Authentic Empathy Towards Others is a Gift We Give Ourselves
Estimated Reading Time: 6 Minutes
Can you change your life and your mood by being more empathetic towards others?
How do you react when you go into a store, and you see someone wear an outfit that you would not wear? What do you automatically think about someone when you start to question a person’s choice of outfits? What thoughts does it stir inside of you when you do not align with someone’s actions? How do you feel the moment you do not agree with a choice someone makes?
Many times, we see people being laughed at or mocked for their choices. Sometimes this happens to their face. Other times it happens behind their backs or in places where they cannot see or hear the criticisms. Sometimes, these criticisms are not said out loud and the person thinking them just avoids the other person. Still other times, memes and other pictures are posted about these people on social media. Which camp do you fall into? What do you do?
How many times do you see people who you feel made a poor outfit choice or did something that just made you think to yourself, “Why the heck, did they do that?” or maybe “What’s wrong with that person?” Even if you keep the comments to yourself, what effects do you believe the comments have on you? What if you turned around and said, “Wow, what courage it took to wear that!” or maybe “What courage it took to do that!” or even “How courageous is that person for making that choice!”
By flipping it from, “why did they do that” to “how courageous are they”, how do you think that will affect you mentally? How do you think it is going to affect your mood? How do you think it is going to affect the things you share online? Think about that for a second. Do you believe it will improve your mood? Do you believe it will help reduce the possibility of you being judgmental in the future?
The next time you look and want to laugh at somebody or the next time you want to say why the heck did they do that I invite you to look at them and think, I admire that person for how courageous they are to do something that is outside the norm. I admire them for being themselves. I admire them for being different. I admire them for doing something that I would not have done myself.
Authentic empathy towards others is a gift we give ourselves.
How this applies to fear…
When it comes to fear and not being judgmental of others, experiencing authentic empathy for others can help alleviate our fears. When we judge others, we become afraid others will judge us. While this may be a fear rooted in facts from our childhood, chances are it no longer applies.
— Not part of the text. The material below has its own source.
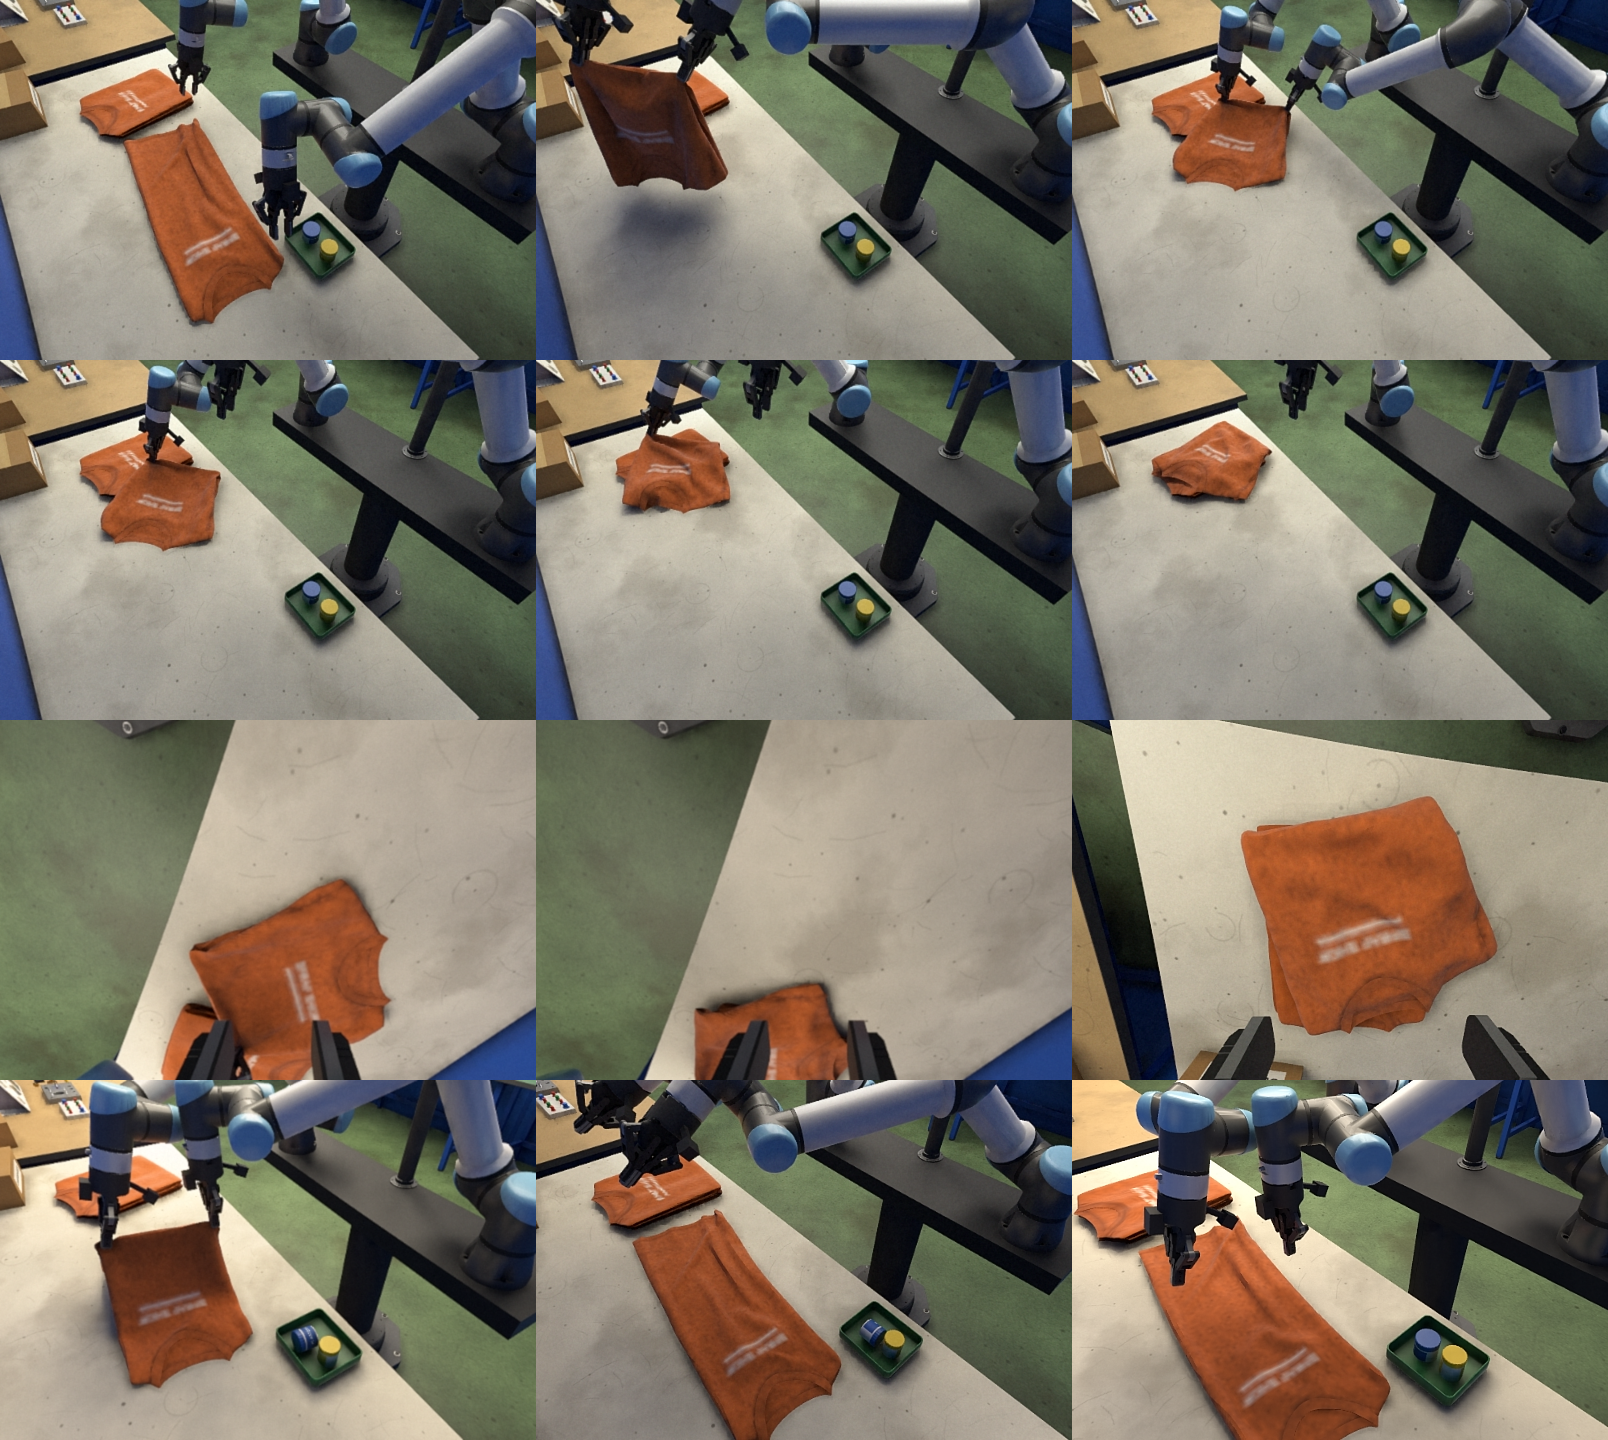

However, when we continue to be judgmental of others and refuse to recognize the courage they have, we also stop our subconscious from moving on and believing people will not judge us.
How this applies to authentic empathy…
When it comes to authentic empathy and not being judgmental of others, this is a case of treating others as you would like to be treated. Unless you are a narcissist, you will know and admit that not all your decisions, actions and choices will align and resonate with other people. When those decisions, actions and choice do not resonate with others, how do you want them to treat you? Do you want them to ridicule you for your choices – or – do you want them to respect your choices and value the fact that you took a chance?
How this applies to WACASHWI…
When it comes to WACASHWI and not being judgmental of others, when you move things on to and through the process, you will sometimes need a deeper level of authentic empathy from people around you. Sometimes, you will make choices and decisions that other people would not make. Developing a deeper level of authentic empathy for others will open you up to receiving a deeper level of authentic empathy from others.
Your daily invitations…
- I invite you to think about your recent thoughts, words, and actions.
- I invite you to consider if you have shown authentic empathy or been judgmental and what changes you can make.
- I invite you to write down your thoughts, feelings, and actions in your journal.
- I invite you to talk to anyone you realized that you had been judgmental towards if it is safe to do so.
Final step – how will you implement one thing you learned today in your life?